This would imply that such duties be prohibited under Article II:1(b) of the GATT
unless recorded in the ‘other duties or charges’
column of a Member’s Schedule. We see no legal basis for such a
conclusion.(66)”(67)
44. The Appellate Body in Chile — Price Band System further
noted that “in examining Article 4.2 of the Agreement on
Agriculture, the second sentence of Article II:1(b) of the GATT 1994, does not specify what form ‘other duties or charges’
must take to qualify as such within the meaning of that sentence”:
“We further note, in examining Article 4.2
of the
Agreement on Agriculture, that the second sentence of
Article II:1(b) of the GATT
1994, does not specify what form ‘other duties or
charges’ must take to qualify as such within the meaning of that
sentence. The Panel’s own approach of reviewing Members’ Schedules
reveals that many, if not most, ‘other duties or charges’ are
expressed in ad valorem and/or specific terms, which does not, of
course, make them ‘ordinary customs duties’ under the first sentence
of Article
II:1(b).”(68)
45. The Appellate Body in Chile — Price Band System pointed
to Article II:2 of the GATT 1994 and
Annex 5 to the Agreement on
Agriculture as contextual support for interpreting the term “ordinary
customs duties”:
“As context for this phrase in Article 4.2
of the Agreement on Agriculture, we observe that
Article II:2 of the GATT 1994 sets out
examples of measures that do not qualify as either ‘ordinary customs
duties’ or ‘other duties or charges’. These measures include
charges equivalent to internal taxes, anti-dumping and countervailing
duties, and fees or other charges commensurate with the cost of services
rendered. They too may be based on the value and/or volume of imports,
and yet Article II:2
distinguishes them from ‘ordinary customs duties’
by providing that ‘[n]othing in [Article
II] shall prevent any Member
from imposing’ them ‘at any time on the importation of any product’.
Contextual support for interpreting the term ‘ordinary customs
duties’ also appears in Annex 5 to the Agreement on Agriculture.

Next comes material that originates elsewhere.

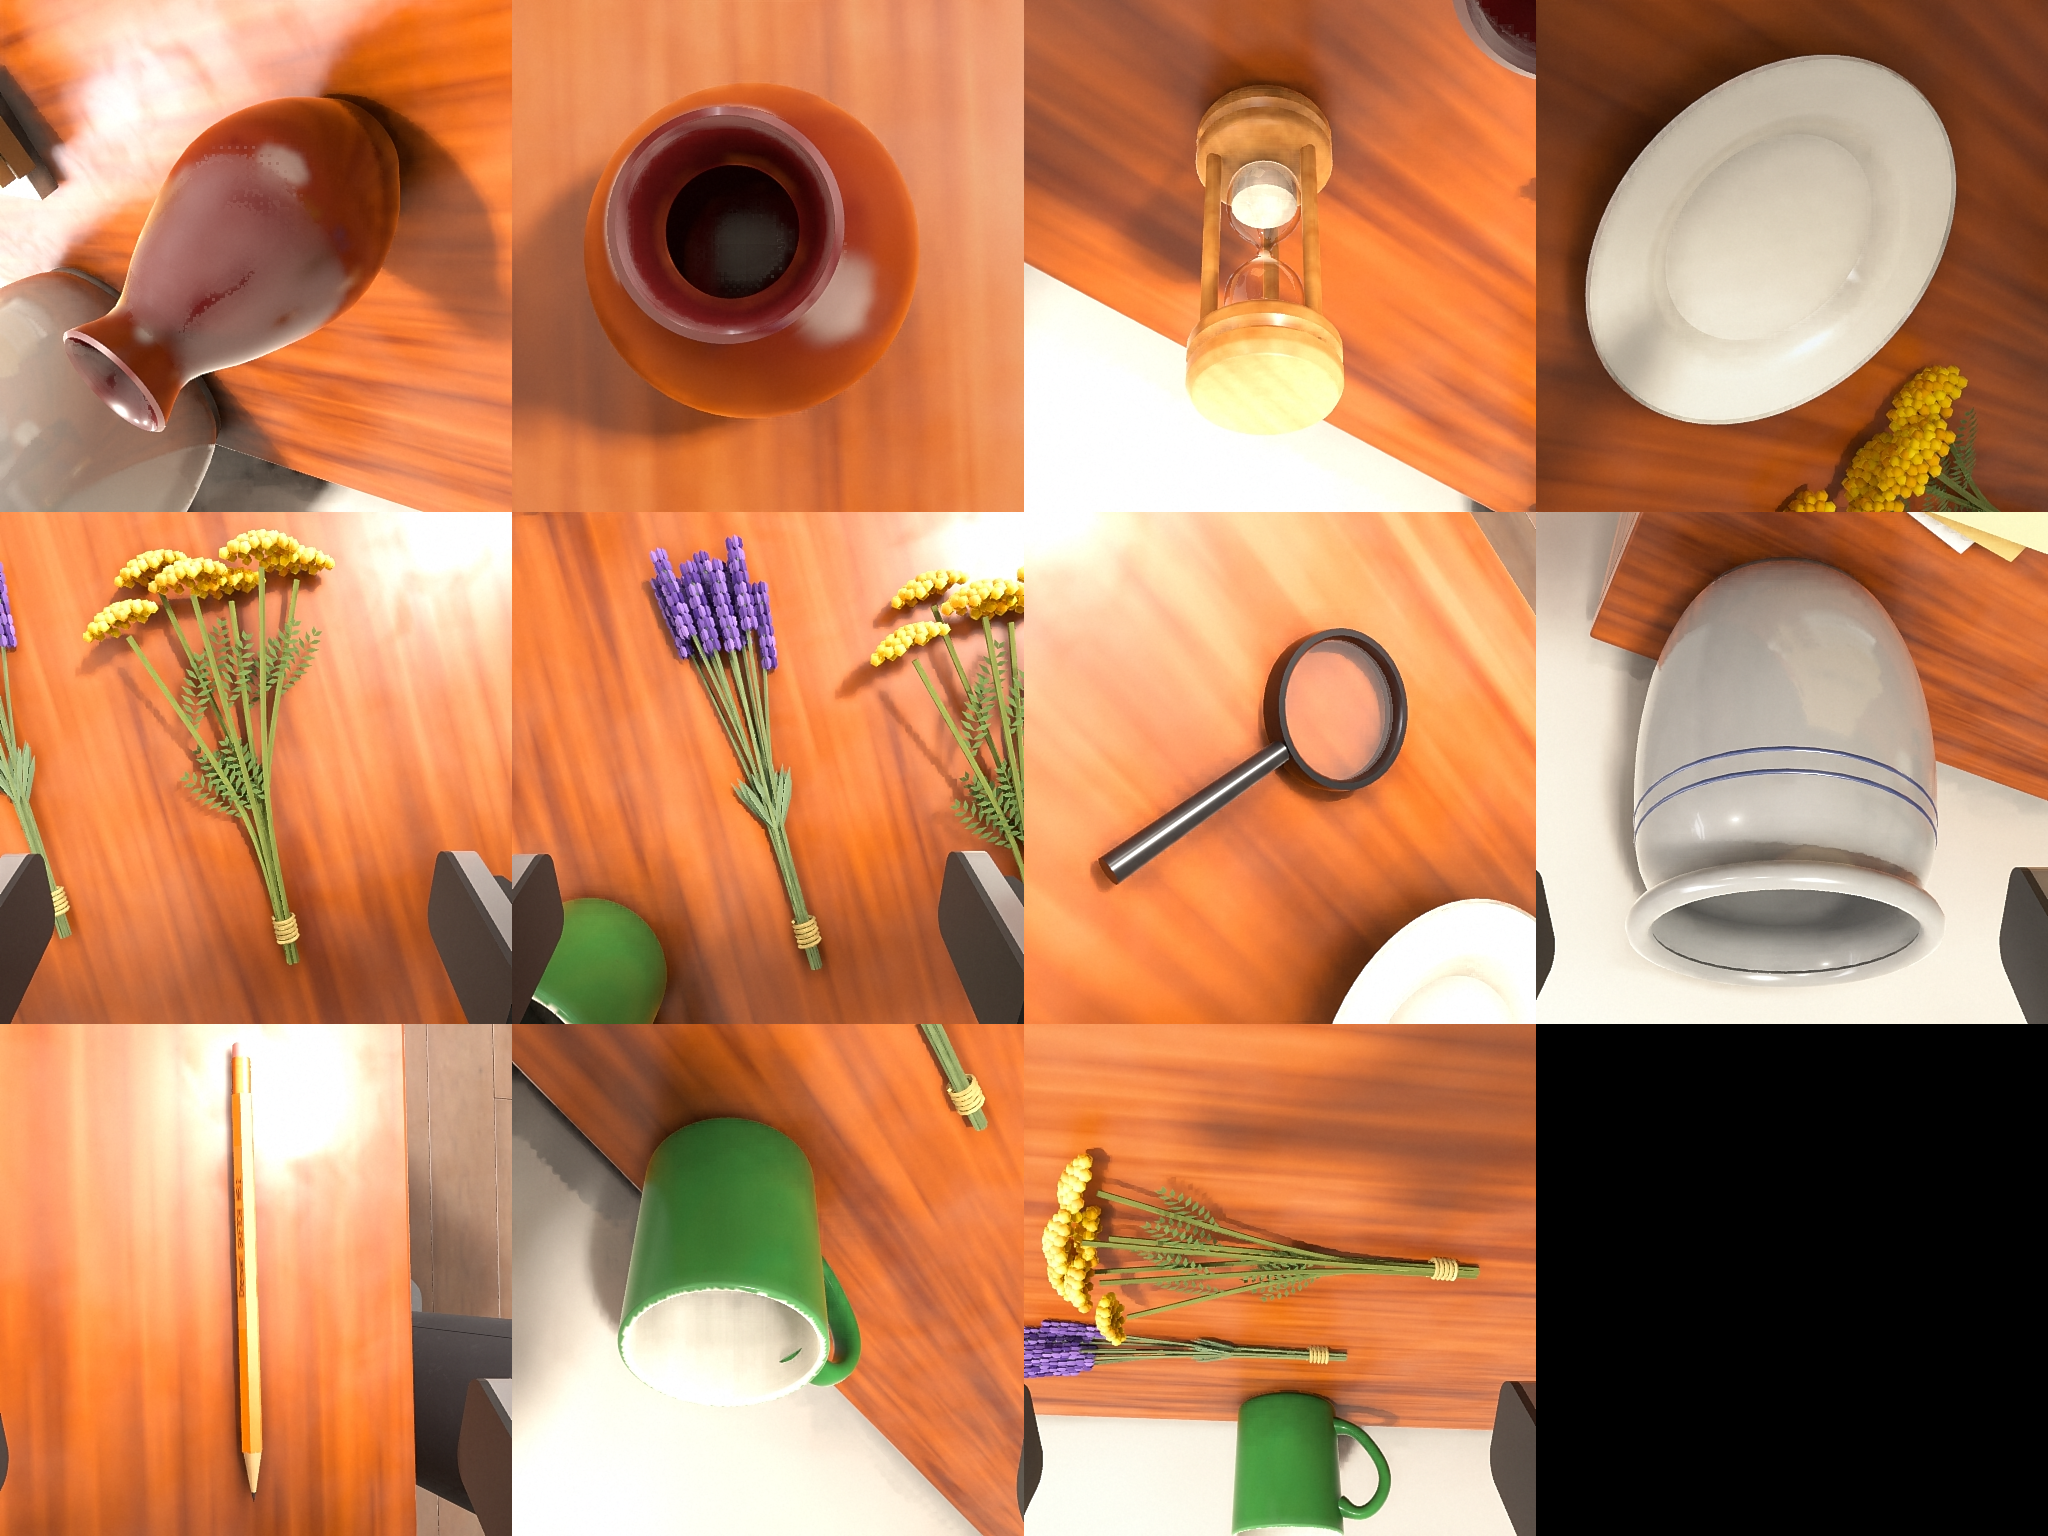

Annex 5, read together with the Attachment to Annex 5
(‘Guidelines
for the Calculation of Tariff Equivalents for the Specific
Purpose Specified in Paragraphs 6 and
10 of this Annex’),
contemplates the calculation of ‘tariff equivalents’ in a way that
would result in ordinary customs duties ‘expressed as ad valorem or
specific rates’. We do not find an obligation in either of those
provisions that would require Members to refrain from basing their
duties on what the Panel calls ‘exogenous factors’. Rather, all that
is required is that ‘ordinary customs duties’ be expressed in the form
of ‘ad valorem or specific rates’.”(69)
Measure resulting in ordinary customs duties
46. In Chile — Price Band System, Argentina had argued
before the Panel that Chile’s price band system was a measure “of
the kind which has been required to be converted into ordinary customs
duties” and which, by the terms of Article 4.2 of the Agreement on
Agriculture, Members are required not to maintain. Chile had refuted
such an allegation and claimed that the duties resulting from its price
band system were “ordinary customs duties” and that its price band
system was merely a system for determining the level of those duties
and, therefore, consistent with Article 4.2. The Appellate Body agreed
with the Panel as regards the inconsistency of Chile’s price band
system with Article 4.2 (although not as regards the Panel’s
reasoning) and found that “the fact that the duties that result
from the application of Chile’s price band system take the same form
as ‘ordinary customs duties’ does not imply that the underlying
measure is consistent with Article 4.2 of the Agreement on
Agriculture.”(70)
(iv) Timing of the obligation
47. The Appellate Body in Chile — Price Band System concluded
that “the obligation in Article 4.2
not to ‘maintain, resort to, or
revert to any measures of the kind which have been required to be
converted into ordinary customs duties’ applies from the date of the
entry into force of the WTO Agreement — regardless of whether
or not a Member converted any such measures into ordinary customs duties
before the conclusion of the Uruguay Round”.(71)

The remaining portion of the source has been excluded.